I’m not saying we should not assess education, just that these types of summative, quantitative tests and results don’t tell us much. The Program for International Student Assessment, or PISA, for example, which every participating nation takes as the end-all scoring and comparative ranking of its entire education system, is really nothing more than an occasional test of 15-year-olds. Interesting, maybe. Informative, not as much.
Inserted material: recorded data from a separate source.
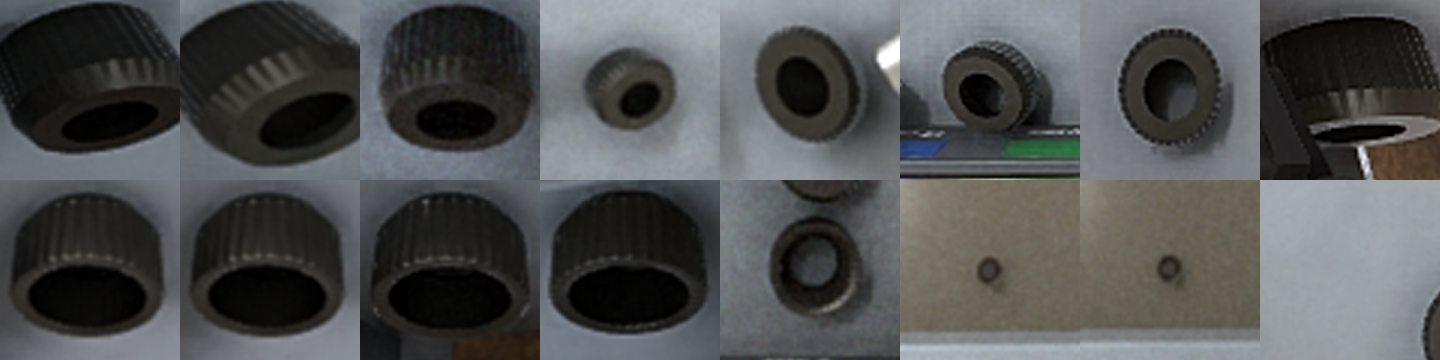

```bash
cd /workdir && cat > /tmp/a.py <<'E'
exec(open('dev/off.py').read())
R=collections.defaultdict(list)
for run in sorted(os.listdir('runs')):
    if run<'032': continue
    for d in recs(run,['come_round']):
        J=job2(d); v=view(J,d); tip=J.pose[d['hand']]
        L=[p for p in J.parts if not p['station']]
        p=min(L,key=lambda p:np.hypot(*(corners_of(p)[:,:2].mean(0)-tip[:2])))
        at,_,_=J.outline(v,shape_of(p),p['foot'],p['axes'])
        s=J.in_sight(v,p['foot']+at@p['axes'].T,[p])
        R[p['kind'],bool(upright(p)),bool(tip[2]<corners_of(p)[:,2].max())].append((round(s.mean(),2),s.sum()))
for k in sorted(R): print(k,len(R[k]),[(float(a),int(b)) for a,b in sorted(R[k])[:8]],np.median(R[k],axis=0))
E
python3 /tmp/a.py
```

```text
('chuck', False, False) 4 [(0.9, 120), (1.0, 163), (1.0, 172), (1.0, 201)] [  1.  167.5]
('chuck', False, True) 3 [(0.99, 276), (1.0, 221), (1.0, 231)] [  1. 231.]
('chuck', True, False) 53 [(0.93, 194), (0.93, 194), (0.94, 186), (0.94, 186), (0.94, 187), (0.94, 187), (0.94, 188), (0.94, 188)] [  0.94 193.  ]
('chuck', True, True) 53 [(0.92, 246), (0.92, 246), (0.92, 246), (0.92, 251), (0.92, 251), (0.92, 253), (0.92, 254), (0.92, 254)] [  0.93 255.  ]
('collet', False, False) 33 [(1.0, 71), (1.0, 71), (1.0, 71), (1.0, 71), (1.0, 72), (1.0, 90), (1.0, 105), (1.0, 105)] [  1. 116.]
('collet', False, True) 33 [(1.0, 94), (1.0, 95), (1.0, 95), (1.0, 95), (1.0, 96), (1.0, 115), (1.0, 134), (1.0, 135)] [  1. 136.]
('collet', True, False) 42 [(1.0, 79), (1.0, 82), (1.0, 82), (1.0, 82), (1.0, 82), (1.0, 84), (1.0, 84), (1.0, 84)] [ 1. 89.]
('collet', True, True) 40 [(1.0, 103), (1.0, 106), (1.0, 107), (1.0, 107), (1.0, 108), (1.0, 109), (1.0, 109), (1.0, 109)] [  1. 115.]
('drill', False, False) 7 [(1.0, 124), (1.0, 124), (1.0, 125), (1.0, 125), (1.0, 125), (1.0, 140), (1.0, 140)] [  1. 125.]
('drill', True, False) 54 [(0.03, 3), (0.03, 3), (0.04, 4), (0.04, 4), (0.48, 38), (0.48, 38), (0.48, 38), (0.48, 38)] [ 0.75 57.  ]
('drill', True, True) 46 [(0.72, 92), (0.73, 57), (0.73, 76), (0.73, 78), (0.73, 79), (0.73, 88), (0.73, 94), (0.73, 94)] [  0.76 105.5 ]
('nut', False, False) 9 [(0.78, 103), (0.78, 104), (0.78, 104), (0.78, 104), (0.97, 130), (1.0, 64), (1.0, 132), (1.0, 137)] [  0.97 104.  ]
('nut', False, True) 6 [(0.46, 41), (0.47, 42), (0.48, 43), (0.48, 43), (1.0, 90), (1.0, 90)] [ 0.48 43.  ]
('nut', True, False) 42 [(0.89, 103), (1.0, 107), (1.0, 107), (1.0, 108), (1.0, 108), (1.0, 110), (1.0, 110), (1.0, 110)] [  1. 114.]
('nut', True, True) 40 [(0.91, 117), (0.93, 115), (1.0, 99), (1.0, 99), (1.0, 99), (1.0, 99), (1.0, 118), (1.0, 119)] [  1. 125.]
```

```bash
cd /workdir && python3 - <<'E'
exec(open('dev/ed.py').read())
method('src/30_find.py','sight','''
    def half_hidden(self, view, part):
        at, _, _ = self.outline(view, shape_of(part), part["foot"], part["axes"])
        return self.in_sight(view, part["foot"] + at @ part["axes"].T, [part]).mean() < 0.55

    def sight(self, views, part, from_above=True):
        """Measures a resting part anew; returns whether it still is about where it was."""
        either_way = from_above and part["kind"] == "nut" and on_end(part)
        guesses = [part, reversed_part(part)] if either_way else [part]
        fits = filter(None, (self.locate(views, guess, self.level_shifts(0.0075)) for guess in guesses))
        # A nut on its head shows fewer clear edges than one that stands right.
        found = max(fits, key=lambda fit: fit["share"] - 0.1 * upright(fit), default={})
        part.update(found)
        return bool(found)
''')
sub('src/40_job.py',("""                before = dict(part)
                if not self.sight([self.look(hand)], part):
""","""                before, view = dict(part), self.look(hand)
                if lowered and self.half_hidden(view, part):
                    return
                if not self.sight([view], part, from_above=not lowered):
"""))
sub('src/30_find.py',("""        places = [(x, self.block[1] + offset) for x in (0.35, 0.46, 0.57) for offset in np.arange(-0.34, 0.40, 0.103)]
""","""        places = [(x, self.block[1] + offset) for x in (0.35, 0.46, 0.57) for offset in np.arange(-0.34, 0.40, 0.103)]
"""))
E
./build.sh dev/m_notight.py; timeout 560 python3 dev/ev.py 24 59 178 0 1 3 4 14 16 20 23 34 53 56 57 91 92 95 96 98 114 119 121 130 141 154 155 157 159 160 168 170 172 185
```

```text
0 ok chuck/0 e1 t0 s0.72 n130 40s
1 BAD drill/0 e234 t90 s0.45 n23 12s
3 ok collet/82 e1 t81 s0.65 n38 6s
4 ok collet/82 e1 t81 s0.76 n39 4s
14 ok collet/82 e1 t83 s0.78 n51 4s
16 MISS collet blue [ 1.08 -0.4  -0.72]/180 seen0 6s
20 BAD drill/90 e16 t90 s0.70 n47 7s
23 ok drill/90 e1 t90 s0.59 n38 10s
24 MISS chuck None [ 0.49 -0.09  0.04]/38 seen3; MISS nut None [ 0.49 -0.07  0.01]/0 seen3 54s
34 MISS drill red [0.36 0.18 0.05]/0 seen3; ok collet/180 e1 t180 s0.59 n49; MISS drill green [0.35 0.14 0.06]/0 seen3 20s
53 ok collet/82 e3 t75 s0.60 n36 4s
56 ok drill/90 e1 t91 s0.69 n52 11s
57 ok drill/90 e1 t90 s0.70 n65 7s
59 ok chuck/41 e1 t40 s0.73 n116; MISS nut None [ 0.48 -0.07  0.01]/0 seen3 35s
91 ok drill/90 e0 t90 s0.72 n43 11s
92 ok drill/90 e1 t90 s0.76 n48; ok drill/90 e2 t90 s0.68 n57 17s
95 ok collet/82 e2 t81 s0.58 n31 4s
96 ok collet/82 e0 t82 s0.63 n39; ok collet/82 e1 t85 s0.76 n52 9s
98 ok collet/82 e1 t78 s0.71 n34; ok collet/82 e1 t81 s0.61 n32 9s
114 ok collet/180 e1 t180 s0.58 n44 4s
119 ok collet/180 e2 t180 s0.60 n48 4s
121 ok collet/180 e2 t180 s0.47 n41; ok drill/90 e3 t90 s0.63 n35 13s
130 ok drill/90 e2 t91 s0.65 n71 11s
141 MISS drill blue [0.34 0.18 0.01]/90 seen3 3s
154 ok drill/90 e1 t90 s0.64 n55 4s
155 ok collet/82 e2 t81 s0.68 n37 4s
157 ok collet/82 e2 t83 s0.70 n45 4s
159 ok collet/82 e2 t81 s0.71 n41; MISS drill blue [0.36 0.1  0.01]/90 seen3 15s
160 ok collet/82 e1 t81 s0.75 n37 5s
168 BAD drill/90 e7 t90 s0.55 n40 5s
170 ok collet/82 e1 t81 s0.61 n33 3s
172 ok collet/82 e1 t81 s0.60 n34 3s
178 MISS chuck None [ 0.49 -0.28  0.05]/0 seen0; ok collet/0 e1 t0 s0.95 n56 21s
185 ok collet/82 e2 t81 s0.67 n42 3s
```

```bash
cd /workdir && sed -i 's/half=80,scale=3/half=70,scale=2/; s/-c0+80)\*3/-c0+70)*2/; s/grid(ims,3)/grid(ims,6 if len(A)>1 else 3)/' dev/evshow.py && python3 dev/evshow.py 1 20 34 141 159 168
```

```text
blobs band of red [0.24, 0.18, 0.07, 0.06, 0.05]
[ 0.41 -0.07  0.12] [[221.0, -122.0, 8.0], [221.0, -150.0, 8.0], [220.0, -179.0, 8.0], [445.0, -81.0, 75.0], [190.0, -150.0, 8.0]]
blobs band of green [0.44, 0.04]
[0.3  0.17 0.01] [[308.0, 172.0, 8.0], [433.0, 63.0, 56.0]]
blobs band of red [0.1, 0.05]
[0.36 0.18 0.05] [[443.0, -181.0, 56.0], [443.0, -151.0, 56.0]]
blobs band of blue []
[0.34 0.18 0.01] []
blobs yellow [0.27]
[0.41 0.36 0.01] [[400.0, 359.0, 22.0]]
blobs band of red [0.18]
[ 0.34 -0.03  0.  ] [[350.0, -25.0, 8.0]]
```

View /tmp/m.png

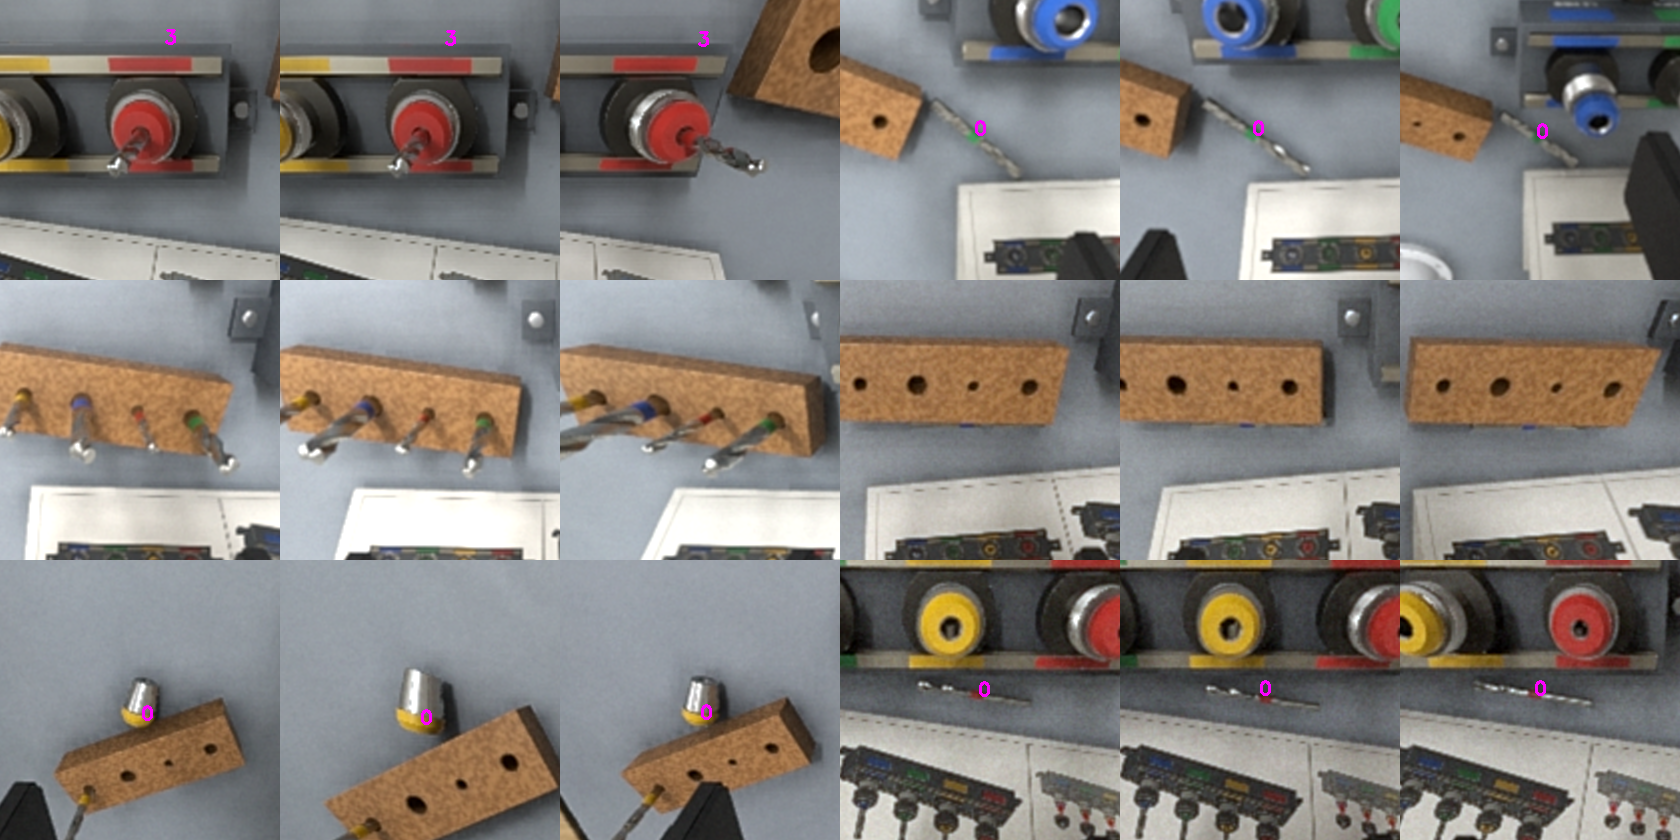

Moreover, if we shape what we really think is a high-performing school system to include for students their well-being, rich experiences, breadth of education, and skill building, many nations on the PISA scale would be well down the league tables. Even if they measure well-being, which some of the tests propose to do now, it’s still just a snapshot assessment that will be absent any context or longitudinal insight.

But the best reason to ignore national (or international) measurements of education attainment—the ubiquitous scorecards—is that education does not happen in a day, let alone on test day. Education, true learning, takes years, decades, a full lifetime to assess.

Honestly, and I cannot underscore this enough, we cannot possibly know whether the education we provided in 5th grade was “good” until those 5th graders are 20 or even 30 years old. What careers do they have? Are they happy? Are they good citizens and conscientious neighbours?

If we really want to measure educational success, decide what kind of adults we want. Then, measure that. However, this takes time and patience—two things parents and politicians seldom indulge. Parents and politicians alike want fast fixes for obvious reasons, impulses that are only exacerbated by random scorecards of progress.

My advice from my work in England, a smidge outside the daily pressures of the American education system, is to do more of what places like Finland and Singapore do. Both countries do tend to fare well on the various scores and report cards, including PISA. But they do so because they focus on trusting teachers. They invest in teachers’ skills and listen to their advice. They allow teachers to look inward and follow their own course. In fact, if we really want a report card on how a school is doing, ask teachers for one. Giving report cards is literally their job.

But unfortunately, and to the detriment of every education system that does it, we test. And then we usually and inexplicably use the test results as a proxy to measure the students, teachers, and schools. After which, an army of pundits, politicians, and other noneducators rush in to tell teachers how to teach. It’s chaotic and unhelpful.

Seriously, when the latest NAEP results come out this fall, and everyone tries to tell us what it means and how we should next fix schools—ignore their advice and ignore them. Chances are that testing advocates, however well meaning, are looking at the wrong things in the wrong way and will inevitably offer solutions to the wrong problems. After my more than 30 years in education, I see this as a debilitating cycle that’s easy to spot. It starts every time a new national or international testing report rolls out.

The bottom line is that we can test schools to death, rushing the patient into surgery every time we get new information. And if it’s not possible to stop the testing, which it usually isn’t, we can at least take a breath and a step or two back. The NAEP results are coming. We’d all be much further ahead if we paid little or no attention to them whatsoever and simply let schools and teachers do what they do best: educate students.